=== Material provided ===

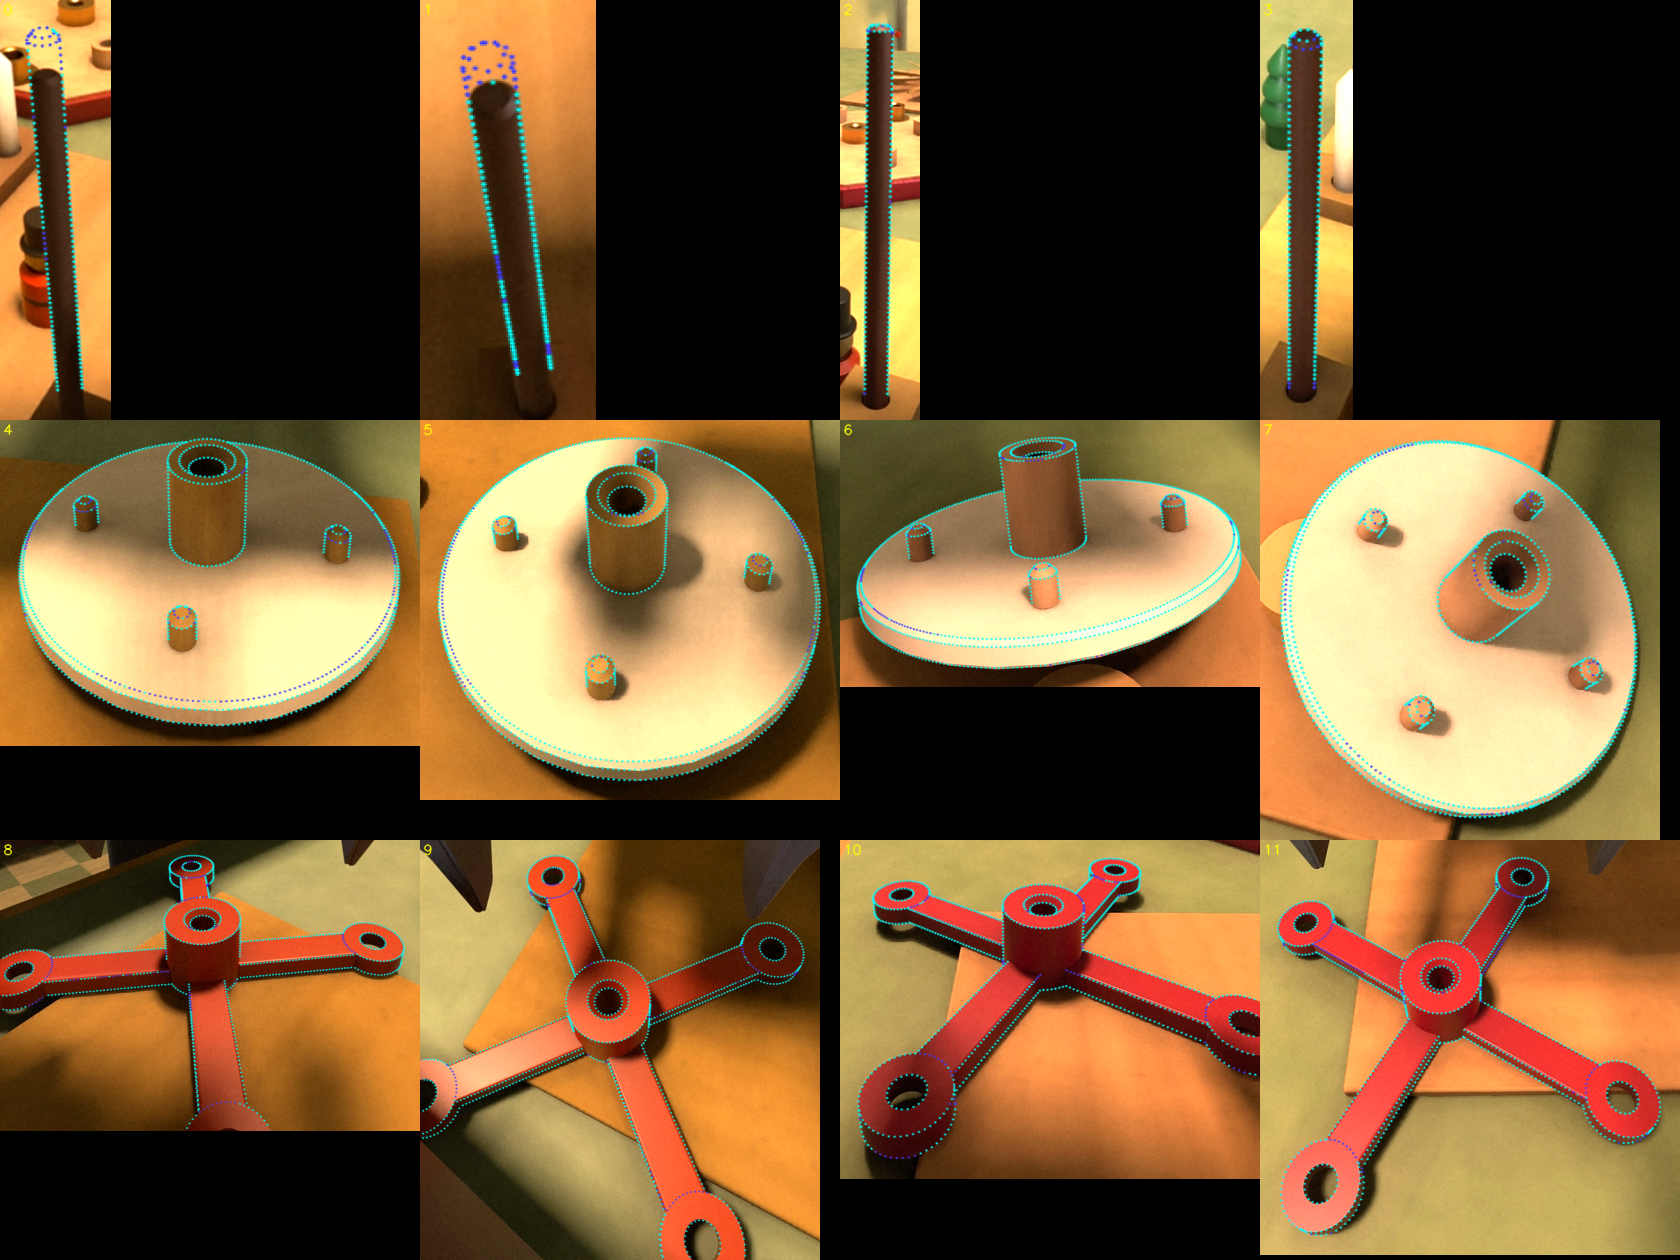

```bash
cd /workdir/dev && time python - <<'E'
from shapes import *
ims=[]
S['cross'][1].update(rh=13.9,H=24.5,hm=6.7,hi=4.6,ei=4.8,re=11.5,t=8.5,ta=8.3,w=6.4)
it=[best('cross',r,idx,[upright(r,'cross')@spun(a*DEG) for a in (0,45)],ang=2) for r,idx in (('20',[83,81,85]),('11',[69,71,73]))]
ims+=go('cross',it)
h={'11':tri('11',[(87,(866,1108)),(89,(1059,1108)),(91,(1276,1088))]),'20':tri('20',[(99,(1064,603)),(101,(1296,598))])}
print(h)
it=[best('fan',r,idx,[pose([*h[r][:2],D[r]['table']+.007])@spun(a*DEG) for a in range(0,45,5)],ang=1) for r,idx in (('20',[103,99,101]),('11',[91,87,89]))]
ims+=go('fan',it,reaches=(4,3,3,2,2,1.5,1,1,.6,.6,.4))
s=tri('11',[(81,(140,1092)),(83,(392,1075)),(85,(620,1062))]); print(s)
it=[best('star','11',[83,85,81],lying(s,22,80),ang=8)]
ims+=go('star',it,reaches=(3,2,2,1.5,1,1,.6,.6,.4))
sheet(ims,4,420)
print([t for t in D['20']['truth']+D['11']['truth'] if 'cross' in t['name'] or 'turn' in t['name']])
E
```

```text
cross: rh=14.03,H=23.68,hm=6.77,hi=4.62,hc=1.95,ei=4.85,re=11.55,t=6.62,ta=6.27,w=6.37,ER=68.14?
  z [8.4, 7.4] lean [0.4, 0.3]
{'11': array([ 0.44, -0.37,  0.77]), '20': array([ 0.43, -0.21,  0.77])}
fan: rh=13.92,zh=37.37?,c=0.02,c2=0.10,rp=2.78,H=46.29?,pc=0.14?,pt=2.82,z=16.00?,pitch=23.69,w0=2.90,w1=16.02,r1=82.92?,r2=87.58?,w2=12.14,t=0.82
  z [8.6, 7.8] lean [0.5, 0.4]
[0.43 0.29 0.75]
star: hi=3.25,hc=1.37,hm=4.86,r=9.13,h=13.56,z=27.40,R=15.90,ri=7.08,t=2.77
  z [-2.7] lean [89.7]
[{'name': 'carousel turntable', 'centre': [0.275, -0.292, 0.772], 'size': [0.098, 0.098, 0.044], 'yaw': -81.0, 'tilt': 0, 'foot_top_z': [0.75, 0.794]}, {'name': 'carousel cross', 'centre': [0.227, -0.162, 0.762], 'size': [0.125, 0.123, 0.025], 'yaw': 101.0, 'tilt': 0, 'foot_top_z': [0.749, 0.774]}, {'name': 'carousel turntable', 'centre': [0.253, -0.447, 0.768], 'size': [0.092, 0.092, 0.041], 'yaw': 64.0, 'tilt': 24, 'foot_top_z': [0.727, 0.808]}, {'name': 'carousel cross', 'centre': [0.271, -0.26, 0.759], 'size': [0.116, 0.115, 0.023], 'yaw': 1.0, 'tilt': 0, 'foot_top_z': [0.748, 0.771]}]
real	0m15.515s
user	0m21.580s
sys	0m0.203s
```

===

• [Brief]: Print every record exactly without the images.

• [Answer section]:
```bash
cd /workdir/dev && time python - <<'E'
from shapes import *
ims=[]
S['cross'][1].update(rh=13.9,H=24.5,hm=6.7,hi=4.6,ei=4.8,re=11.5,t=8.5,ta=8.3,w=6.4)
it=[best('cross',r,idx,[upright(r,'cross')@spun(a*DEG) for a in (0,45)],ang=2) for r,idx in (('20',[83,81,85]),('11',[69,71,73]))]
ims+=go('cross',it)
h={'11':tri('11',[(87,(866,1108)),(89,(1059,1108)),(91,(1276,1088))]),'20':tri('20',[(99,(1064,603)),(101,(1296,598))])}
print(h)
it=[best('fan',r,idx,[pose([*h[r][:2],D[r]['table']+.007])@spun(a*DEG) for a in range(0,45,5)],ang=1) for r,idx in (('20',[103,99,101]),('11',[91,87,89]))]
ims+=go('fan',it,reaches=(4,3,3,2,2,1.5,1,1,.6,.6,.4))
s=tri('11',[(81,(140,1092)),(83,(392,1075)),(85,(620,1062))]); print(s)
it=[best('star','11',[83,85,81],lying(s,22,80),ang=8)]
ims+=go('star',it,reaches=(3,2,2,1.5,1,1,.6,.6,.4))
sheet(ims,4,420)
print([t for t in D['20']['truth']+D['11']['truth'] if 'cross' in t['name'] or 'turn' in t['name']])
E
```

```text
cross: rh=14.03,H=23.68,hm=6.77,hi=4.62,hc=1.95,ei=4.85,re=11.55,t=6.62,ta=6.27,w=6.37,ER=68.14?
  z [8.4, 7.4] lean [0.4, 0.3]
{'11': array([ 0.44, -0.37,  0.77]), '20': array([ 0.43, -0.21,  0.77])}
fan: rh=13.92,zh=37.37?,c=0.02,c2=0.10,rp=2.78,H=46.29?,pc=0.14?,pt=2.82,z=16.00?,pitch=23.69,w0=2.90,w1=16.02,r1=82.92?,r2=87.58?,w2=12.14,t=0.82
  z [8.6, 7.8] lean [0.5, 0.4]
[0.43 0.29 0.75]
star: hi=3.25,hc=1.37,hm=4.86,r=9.13,h=13.56,z=27.40,R=15.90,ri=7.08,t=2.77
  z [-2.7] lean [89.7]
[{'name': 'carousel turntable', 'centre': [0.275, -0.292, 0.772], 'size': [0.098, 0.098, 0.044], 'yaw': -81.0, 'tilt': 0, 'foot_top_z': [0.75, 0.794]}, {'name': 'carousel cross', 'centre': [0.227, -0.162, 0.762], 'size': [0.125, 0.123, 0.025], 'yaw': 101.0, 'tilt': 0, 'foot_top_z': [0.749, 0.774]}, {'name': 'carousel turntable', 'centre': [0.253, -0.447, 0.768], 'size': [0.092, 0.092, 0.041], 'yaw': 64.0, 'tilt': 24, 'foot_top_z': [0.727, 0.808]}, {'name': 'carousel cross', 'centre': [0.271, -0.26, 0.759], 'size': [0.116, 0.115, 0.023], 'yaw': 1.0, 'tilt': 0, 'foot_top_z': [0.748, 0.771]}]
real	0m15.515s
user	0m21.580s
sys	0m0.203s
```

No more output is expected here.